In its preferred microhabitat, this darter is usually associated with the speckled madtom (Noturus leptacanthus) and the blackbanded darter (Percina nigrofasciata), and often with southern brook lamprey (Ichthyomyzon gagei) larvae. The blackbanded darter appears to be the most ecologically similar species to the gulf darter; however, the extent to which they may compete is not known. The blackbanded darter forages in a much wider variety of microhabitats and does not exploit vegetation or organic debris to the extent the gulf darter does.

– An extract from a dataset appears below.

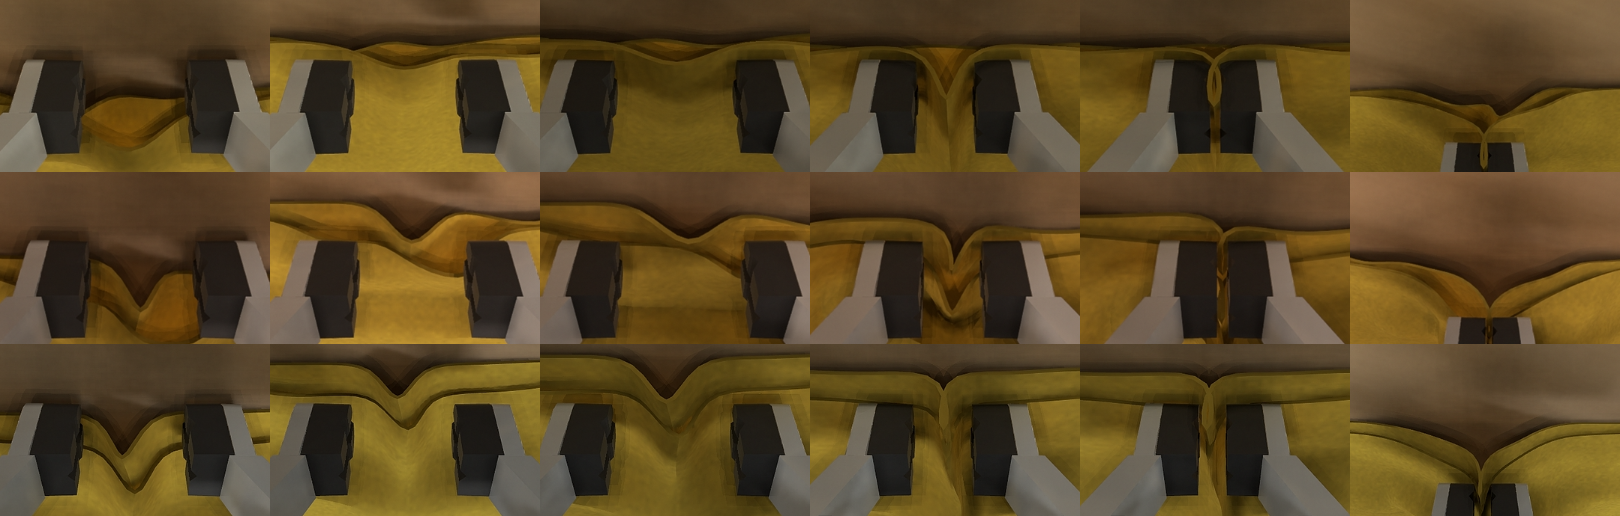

Gulf darters are classified as insectivores, feeding on small invertebrates, including black flies, mayflies, and dragonflies. One studied found larval dipterans are the most important food items in fish of all sizes, in which chironomids were found in 71–100% of the stomachs examined. The primary predators of the gulf darter probably are larger freshwater fish, such as burbots (Lota lota), stonecats (Noturus flavus), and smallmouth bass (Micropterus dolomieu). Gulf darters, like many other darter species, have the ability to maintain position on the substrate in flowing water. This unique characteristic plays a key role in its microhabitat preference.

==Lifecycle==
Gulf darters may live up to 35 months. The gulf darter mates during mid-February to late March, typically when water temperatures are between 5.5 and 17.0 °C; they congregate on gravel shoals where the stream leaves a pool to mate. Once mates are selected, the fish mate repeatedly for several days until the female lays about 90 eggs. Once the eggs are laid, females will begin burrowing into the gravel, submerging herself and the eggs, as a form of protection. Males tend to exhibit territorial behavior during breeding season.

==Taxonomy==
The Gulf darter was first formally described in 1877 by the American biologist David Starr Jordan (1851–1931) with the type locality given as a tributary of the Pearl River at Monticello in Lawrence County, Mississippi. The specific name honors the biologist Joseph Swain (1857–1927), who was a colleague of Jordan's.

==Conservation==
Gulf darters may be threatened by runoff and pollution due to urbanization. For instance, one study found the development of an interstate negatively affected the abundance of several fish species, including the gulf darter, by decreasing quality of water of the nearby creek. No current management plans specifically designed for the gulf darter are in place. The population trend of this fish seems to be stable and it is a common species with numerous sub-populations over a wide range, and the International Union for Conservation of Nature has assessed its conservation status as being of "least concern".